Диктат «вкуса» и изыски «Террора»? О вещности старого мастерства

Приношу глубокую благодарность Анатолию Корчинскому, всегда просветляющему


Название книги Джорджо Агамбена — «Человек без содержания» — недвусмысленно отсылает к «Человеку без свойств» Роберта Музиля. Собственно, с «вопрошания» Ульриха и начинает философ свое исследование, используя характерный хайдеггерианский корень «опрос»: «Вероятно, если бы мы попытались глубже допросить то умиротворенное внимание, с которым мы обычно относимся к искусству, мы бы в конечном счете согласились с Ницше, считавшим, что его эпоха не имела никакого права давать ответ на вопрос Платона о моральном влиянии искусства, поскольку „даже если бы у нас было искусство — где у нас его воздействие, какое-либо воздействие искусства?“» (с. 14). Перед нами констатация двух фактов: во-первых, эпоха Ницше, не имеющая права дать ответ на вопрос о нравственной силе искусства, продолжается и сегодня, когда, во-вторых, у нас уже нет уверенности в самом присутствии (воздействия) искусства. Этой ситуации и посвящен «Человек без содержания». Как герой Музиля находится в ситуации лишенности изначальных качеств, так же и персонаж Агамбена расположен и открыт к получению нового «содержания» вместо своих привычных свойств. Его, однако, не поступает, что и вынуждает мыслителя писать о кризисе в рецептивной эстетике: «Как будто искусство, оказываясь внутри совершенного рецептивного механизма хорошего вкуса, теряет жизненность» (с. 31).
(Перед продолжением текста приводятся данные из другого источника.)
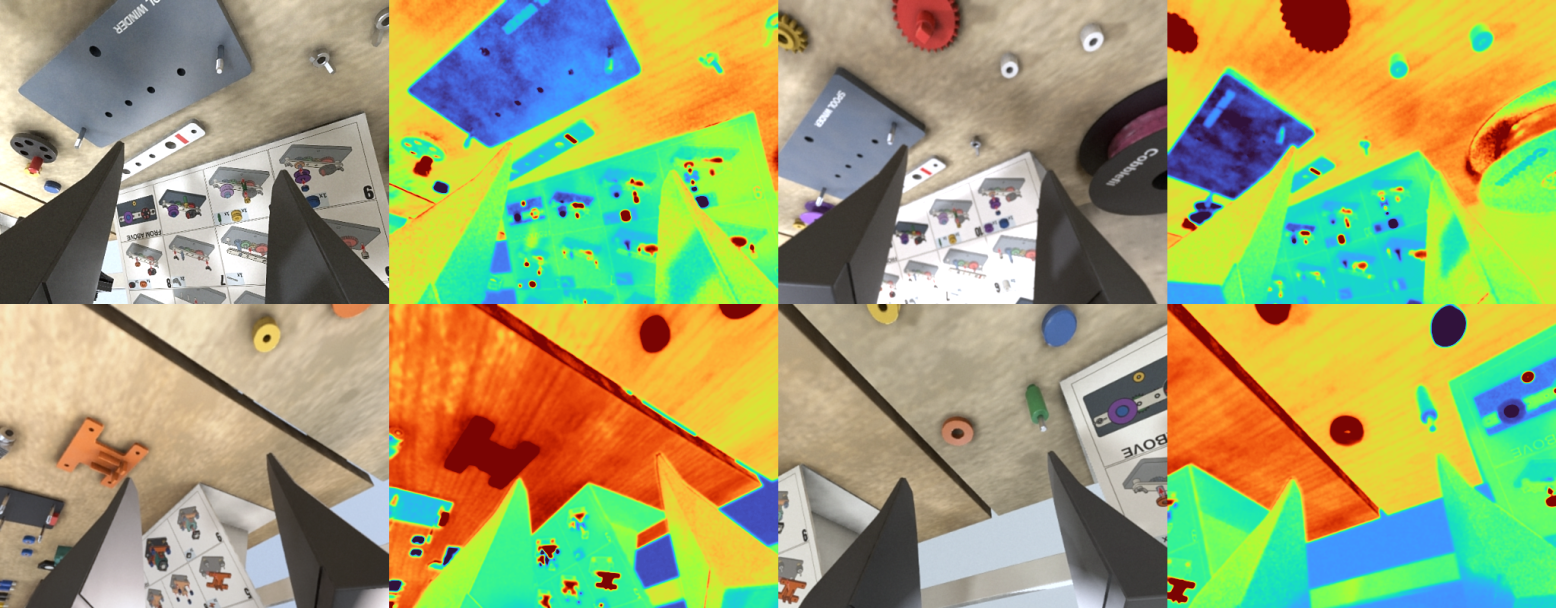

На поверку оказывается недостаточной (и вызывающей впоследствии чувство лишенности) любая эстетика начиная с XVII века (с европейского Нового времени как эпохи «долгого» модерна). Философ пишет о разрыве в переставшей пользоваться привилегированным статусом Традиции, случившемся в это время: «Это очищение достигается через переворачивание традиционной перспективы, с которой смотрят на произведение искусства: эстетическое измерение, то есть чувственное познание прекрасного объекта зрителем, уступает место творческому опыту художника, видящему в собственном произведении исключительно une promesse de bonheur» (с. 10). Отметим, что подспорьем для этого внезапного «зияния» служит история: в Новое время случаются первые цивилизационные синхронизации (к примеру, «золотых веков» национальных культур Испании, Франции и Англии). Для этого времени и этой культуры возникает необходимость в собственной классике: «Смиренная деятельность τεχνίτης, открывавшая человеку пространство произведения и учреждавшая места и предметы, где традиция осуществляла непрерывную спайку прошлого и будущего, теперь уступает место творческой деятельности гения, над которым довлеет императив производить прекрасное» (с. 148).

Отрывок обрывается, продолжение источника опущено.